Department of Cancer Biology, Mayo Clinic, Jacksonville, FL, 32224, United States.
Department of Neuroscience, Mayo Clinic, Jacksonville, FL, 32224, United States.
Curr Drug Discov Technol. 2021;18(3):365-378. doi: 10.2174/1570163817666200311114819.
Diseases are often caused by mutant proteins. Many drugs have limited effectiveness and/or toxic side effects because of a failure to selectively target the disease-causing mutant variant, rather than the functional wild type protein. Otherwise, the drugs may even target different proteins with similar structural features. Designing drugs that successfully target mutant proteins selectively represents a major challenge. Decades of cancer research have led to an abundance of potential therapeutic targets, often touted to be "master regulators". For many of these proteins, there are no FDA-approved drugs available; for others, off-target effects result in dose-limiting toxicity. Cancer-related proteins are an excellent medium to carry the story of mutant-specific targeting, as the disease is both initiated and sustained by mutant proteins; furthermore, current chemotherapies generally fail at adequate selective distinction. This review discusses some of the challenges associated with selective targeting from a structural biology perspective, as well as some of the developments in algorithm approach and computational workflow that can be applied to address those issues. One of the most widely researched proteins in cancer biology is p53, a tumor suppressor. Here, p53 is discussed as a specific example of a challenging target, with contemporary drugs and methodologies used as examples of burgeoning successes. The oncogene KRAS, which has been described as "undruggable", is another extensively investigated protein in cancer biology. This review also examines KRAS to exemplify progress made towards selective targeting of diseasecausing mutant proteins. Finally, possible future directions relevant to the topic are discussed.

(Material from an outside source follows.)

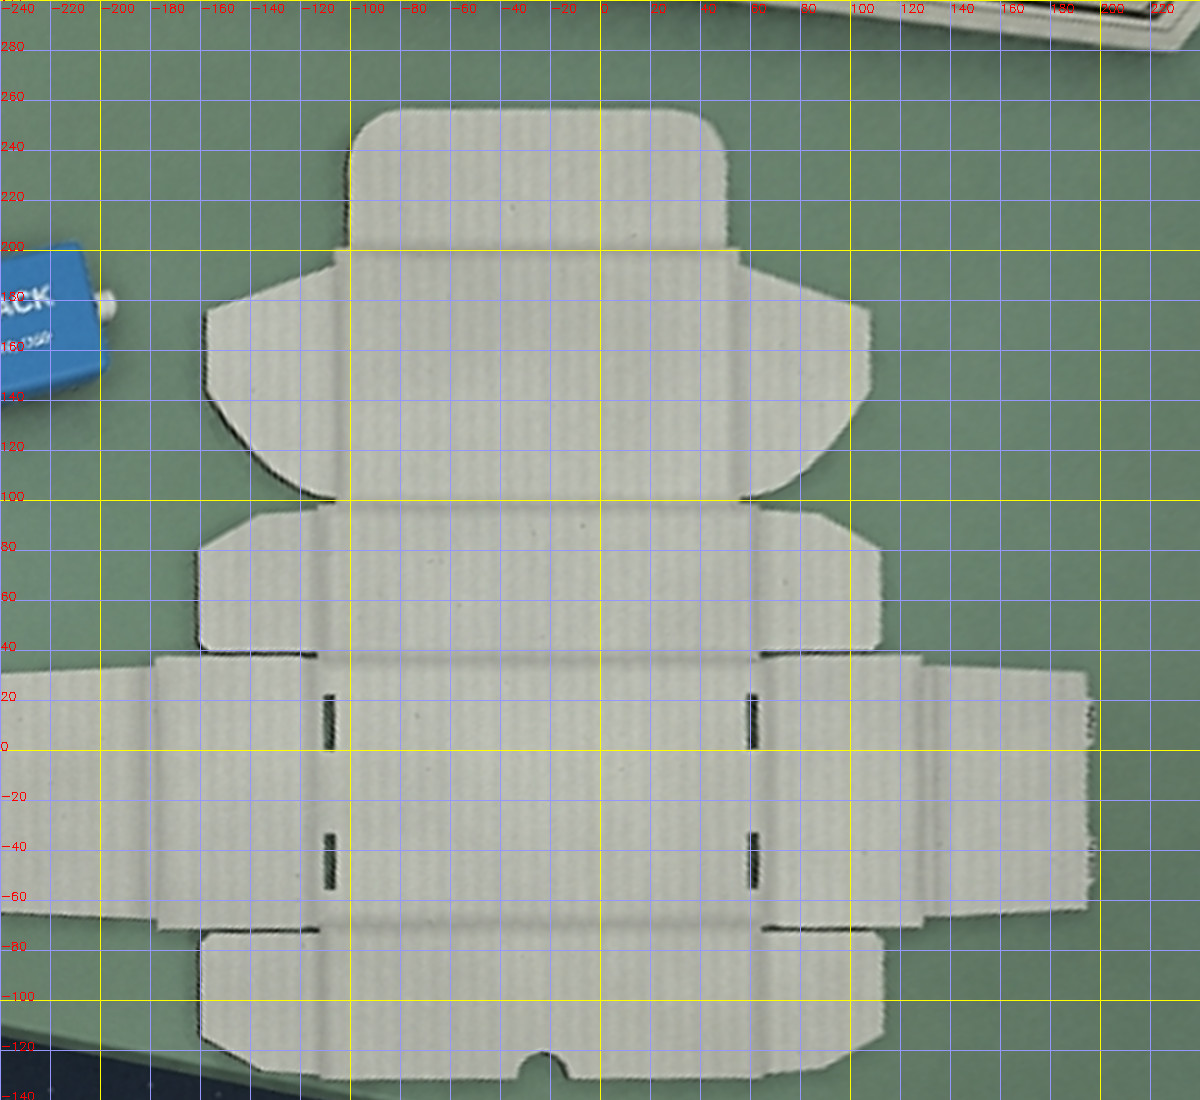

疾病通常是由突变蛋白引起的。许多药物由于不能选择性地针对致病的突变变体,而不是功能正常的野生型蛋白,因此效果有限,或者具有毒性副作用。否则,这些药物甚至可能针对具有相似结构特征的不同蛋白。设计能够成功选择性地针对突变蛋白的药物是一个主要挑战。几十年来的癌症研究产生了大量潜在的治疗靶点,这些靶点通常被吹捧为“主调控因子”。对于许多这些蛋白,没有获得 FDA 批准的药物;对于其他蛋白,脱靶效应导致剂量限制毒性。癌症相关蛋白是携带突变体特异性靶向故事的绝佳载体,因为该疾病是由突变蛋白引发和维持的;此外,目前的化疗药物通常无法进行充分的选择性区分。本文从结构生物学的角度讨论了选择性靶向的一些挑战,以及一些算法方法和计算工作流程的发展,这些方法和流程可以应用于解决这些问题。在癌症生物学中,研究最广泛的蛋白之一是 p53,一种肿瘤抑制因子。在这里,p53 被讨论为一个具有挑战性的目标的具体例子,同时也讨论了当代药物和方法学的应用,这些应用是新兴成功的例子。致癌基因 KRAS 曾被描述为“不可成药”,是癌症生物学中另一个广泛研究的蛋白。本文还研究了 KRAS,以说明在针对致病突变蛋白的选择性靶向方面取得的进展。最后,讨论了与该主题相关的可能的未来方向。